Au début du cours j'attendais voir les mêmes choses que j'avais déjà vus dans le semestre dernier. Mais, dans le déroulement du cours, j'ai en vu un peu plus. Malheureusement, le cours a été coupé avant les présentations des autres collègues à cause de la grève - les présentations dont j'avais vu ont été très intéressantes.

Mon apprentissage a été petit, à cause de ma mauvaise participation, pas à cause du cours. Ce dont je me souviens à ce moment, c'est l'analyse des méthodes et l'histoire de l'enseignement des langues.

Ce que j'ai trouvé de très intéressant dans le cours c'était l'analyse des méthodes et les présentations des collègues. Je ne me souviens pas de points négatifs du cours - le moment de faire un exposé a été un problème à moi, car je n'avais jamais fait un avant. C'est un problème du cours de Lettres, pas du cours d'Acquisition et Apprentissage.

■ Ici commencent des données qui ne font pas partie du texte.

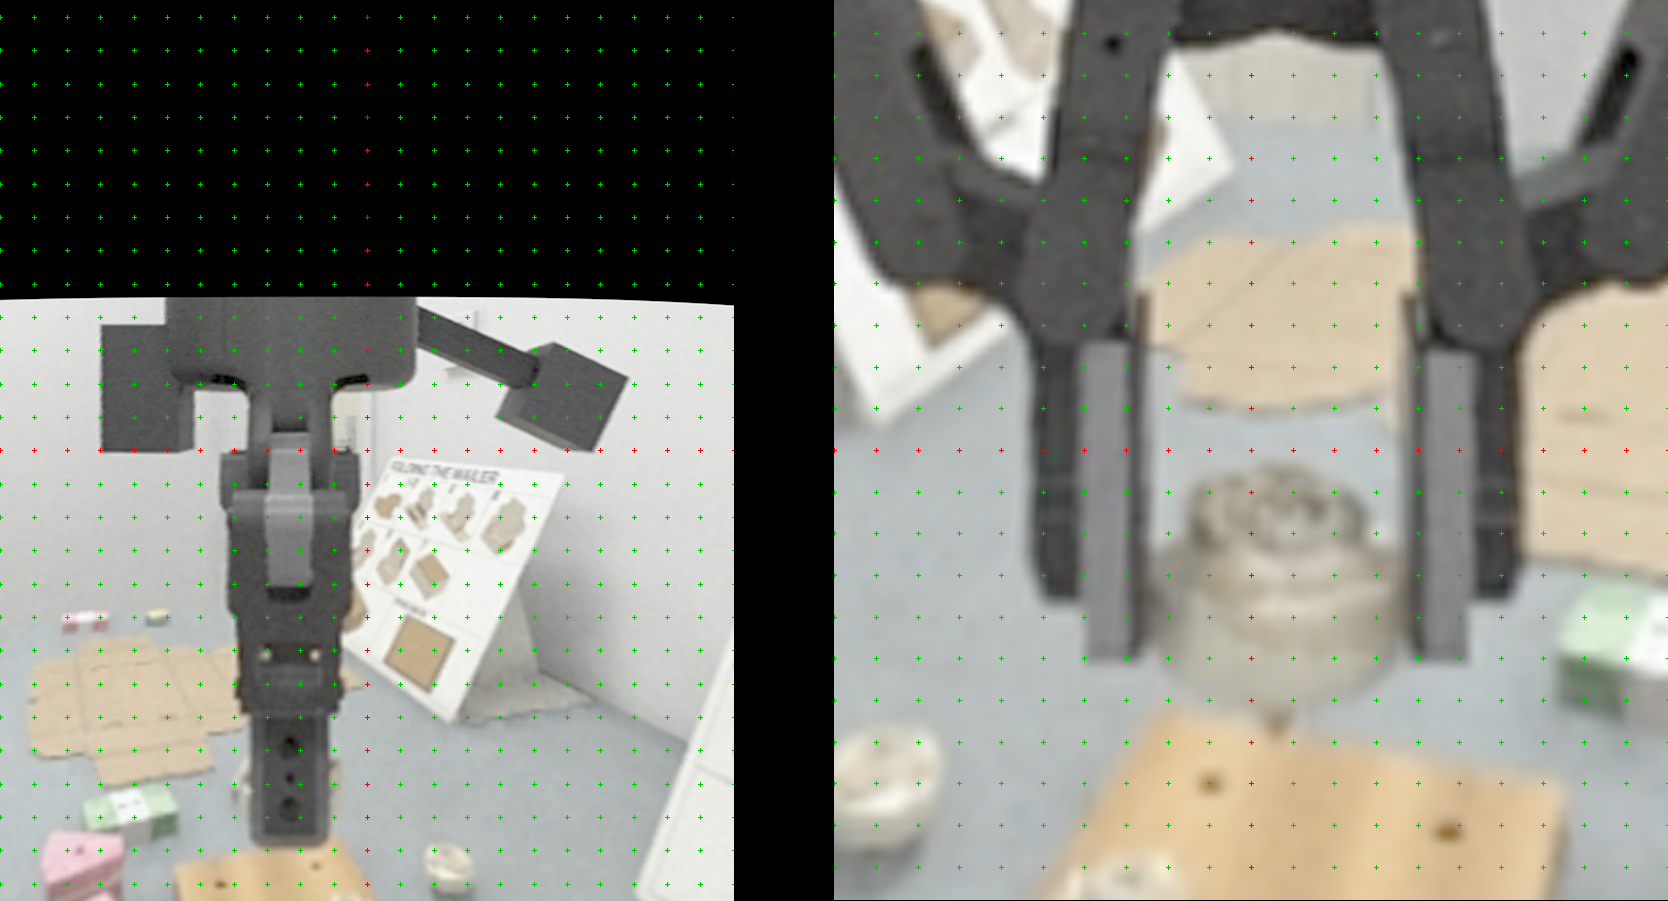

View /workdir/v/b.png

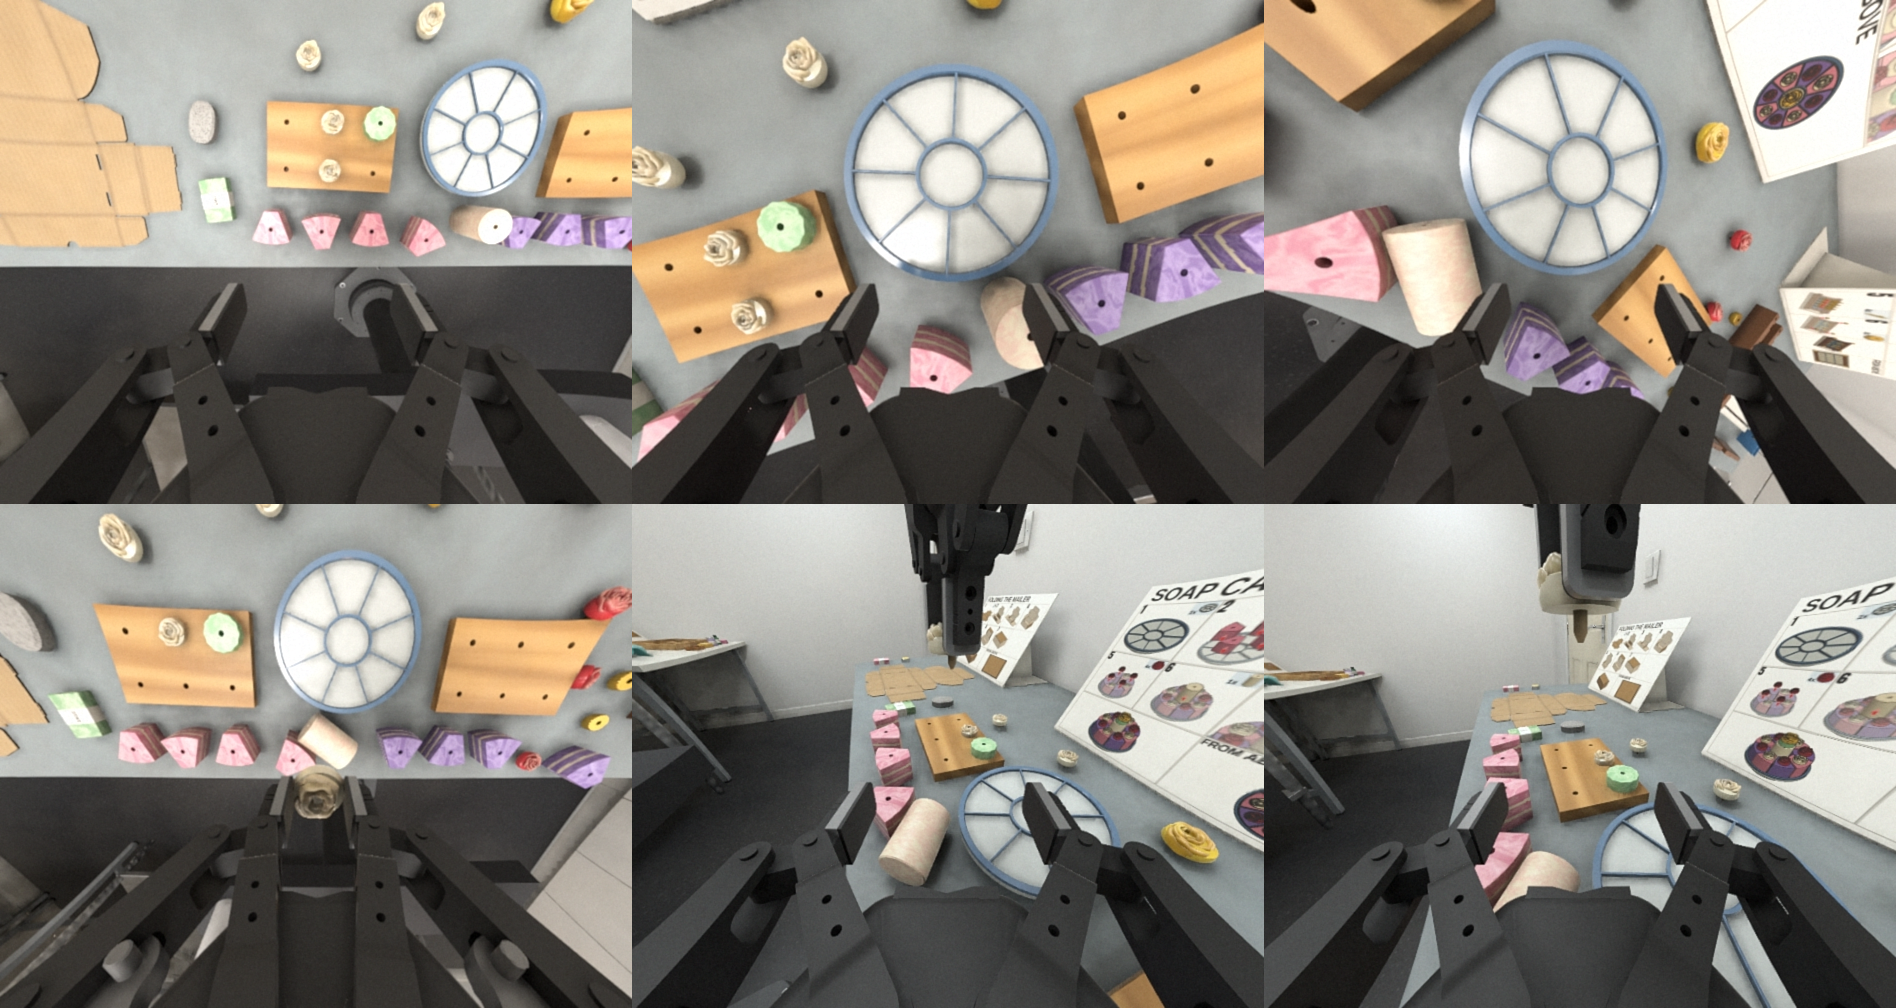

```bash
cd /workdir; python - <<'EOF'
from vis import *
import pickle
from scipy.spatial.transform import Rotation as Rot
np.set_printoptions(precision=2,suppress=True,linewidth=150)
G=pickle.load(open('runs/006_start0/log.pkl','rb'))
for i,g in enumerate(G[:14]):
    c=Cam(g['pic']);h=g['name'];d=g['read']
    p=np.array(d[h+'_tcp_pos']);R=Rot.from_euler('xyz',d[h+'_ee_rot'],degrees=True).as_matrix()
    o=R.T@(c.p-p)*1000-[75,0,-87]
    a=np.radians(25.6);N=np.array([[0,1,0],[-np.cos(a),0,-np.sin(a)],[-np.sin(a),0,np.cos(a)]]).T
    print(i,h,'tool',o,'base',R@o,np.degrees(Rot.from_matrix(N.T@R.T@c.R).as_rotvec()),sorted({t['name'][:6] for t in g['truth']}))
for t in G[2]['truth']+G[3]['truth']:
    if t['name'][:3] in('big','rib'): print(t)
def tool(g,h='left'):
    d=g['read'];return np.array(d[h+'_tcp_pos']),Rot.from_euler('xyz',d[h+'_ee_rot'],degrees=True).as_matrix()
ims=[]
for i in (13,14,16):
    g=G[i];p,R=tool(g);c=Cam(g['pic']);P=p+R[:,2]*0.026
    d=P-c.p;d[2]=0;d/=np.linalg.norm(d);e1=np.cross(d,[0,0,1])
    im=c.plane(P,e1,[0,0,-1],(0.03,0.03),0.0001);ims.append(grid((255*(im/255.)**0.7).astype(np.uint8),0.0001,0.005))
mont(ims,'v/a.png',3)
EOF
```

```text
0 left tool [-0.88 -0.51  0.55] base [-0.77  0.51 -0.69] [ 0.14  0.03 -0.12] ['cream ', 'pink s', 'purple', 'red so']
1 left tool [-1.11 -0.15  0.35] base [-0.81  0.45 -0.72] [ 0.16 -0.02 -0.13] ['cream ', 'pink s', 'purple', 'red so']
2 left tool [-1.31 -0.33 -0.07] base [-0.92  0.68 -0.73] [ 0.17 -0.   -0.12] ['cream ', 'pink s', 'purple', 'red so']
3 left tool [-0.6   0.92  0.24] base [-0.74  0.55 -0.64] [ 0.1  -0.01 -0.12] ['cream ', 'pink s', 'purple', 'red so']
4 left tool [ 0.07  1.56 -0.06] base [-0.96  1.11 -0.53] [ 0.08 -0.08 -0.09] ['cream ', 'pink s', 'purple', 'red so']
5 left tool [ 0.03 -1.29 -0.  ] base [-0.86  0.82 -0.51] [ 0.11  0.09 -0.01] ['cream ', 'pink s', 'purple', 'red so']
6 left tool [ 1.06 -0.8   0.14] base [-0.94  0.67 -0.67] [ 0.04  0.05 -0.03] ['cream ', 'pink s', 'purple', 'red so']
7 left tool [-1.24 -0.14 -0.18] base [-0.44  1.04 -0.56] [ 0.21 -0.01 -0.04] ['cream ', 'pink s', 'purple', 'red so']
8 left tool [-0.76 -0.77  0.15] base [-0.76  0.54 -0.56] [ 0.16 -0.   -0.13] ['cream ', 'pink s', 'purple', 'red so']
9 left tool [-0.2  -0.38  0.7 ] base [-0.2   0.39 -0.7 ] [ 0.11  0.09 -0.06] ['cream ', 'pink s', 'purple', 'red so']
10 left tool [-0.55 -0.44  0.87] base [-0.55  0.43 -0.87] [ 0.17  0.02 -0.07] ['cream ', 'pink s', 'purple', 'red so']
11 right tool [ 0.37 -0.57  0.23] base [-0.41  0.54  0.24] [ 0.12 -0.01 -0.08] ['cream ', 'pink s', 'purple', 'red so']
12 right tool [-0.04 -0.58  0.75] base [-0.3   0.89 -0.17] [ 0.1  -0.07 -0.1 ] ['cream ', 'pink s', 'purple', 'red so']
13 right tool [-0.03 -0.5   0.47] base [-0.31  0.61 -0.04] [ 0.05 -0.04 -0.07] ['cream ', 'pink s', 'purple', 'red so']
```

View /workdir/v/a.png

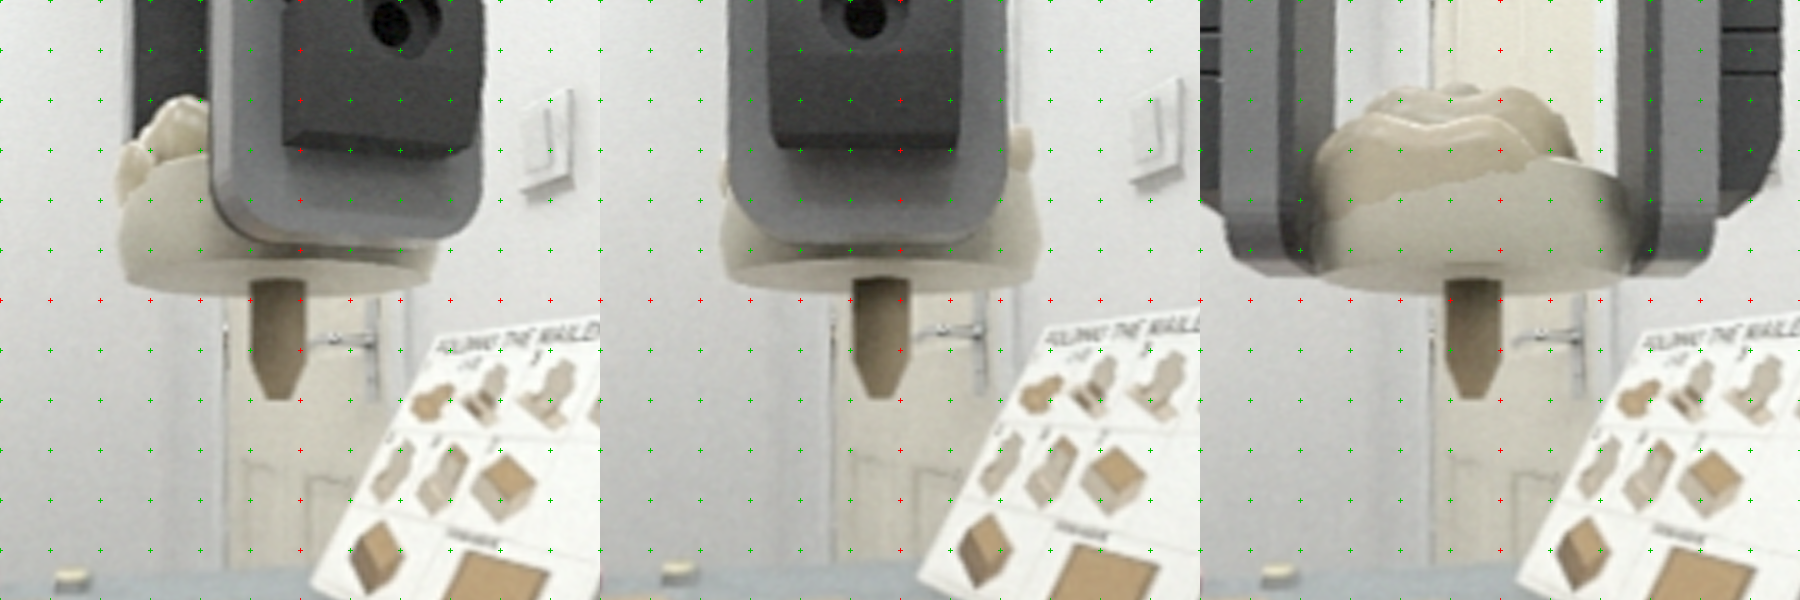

Je n'ai pas de suggestions pour changer le cours. Bon, il manque un "entraînement" des élèves dans l'usage du moodle, néanmoins, encore une fois, c'est un problème de ma formation dans le cours de Lettres - je n'avais pas eu de cours, de 2005 à 2010, où les profs utilisaient le moodle. A l'exception d'une prof, qui n'utilisait le moodle que pour nous passer les textes.

terça-feira, 25 de outubro de 2011

Fichamento

Encore une fois, il y avait une activité sur moodle que je n'avais pas fini dans le temps correcte. J'ai aperçu que j'ai du mal pour contrôler mon temps, dans tous les aspects de ma vie. Je vois cela au moment de rendre quelque chose au moodle, et maintenant au moment de donner une activité aux élèves - je prévois 20 minutes, l'activité dépasse les 30. :S
Je mets ici le "fichamento", incomplet, du texte de Puren :


Premier texte : « ENTRE L’APPROCHE COMMUNICATIVE ET LA PERSPECTIVE ACTIONNELLE, QUOI DE NEUF ? », par Christien Puren.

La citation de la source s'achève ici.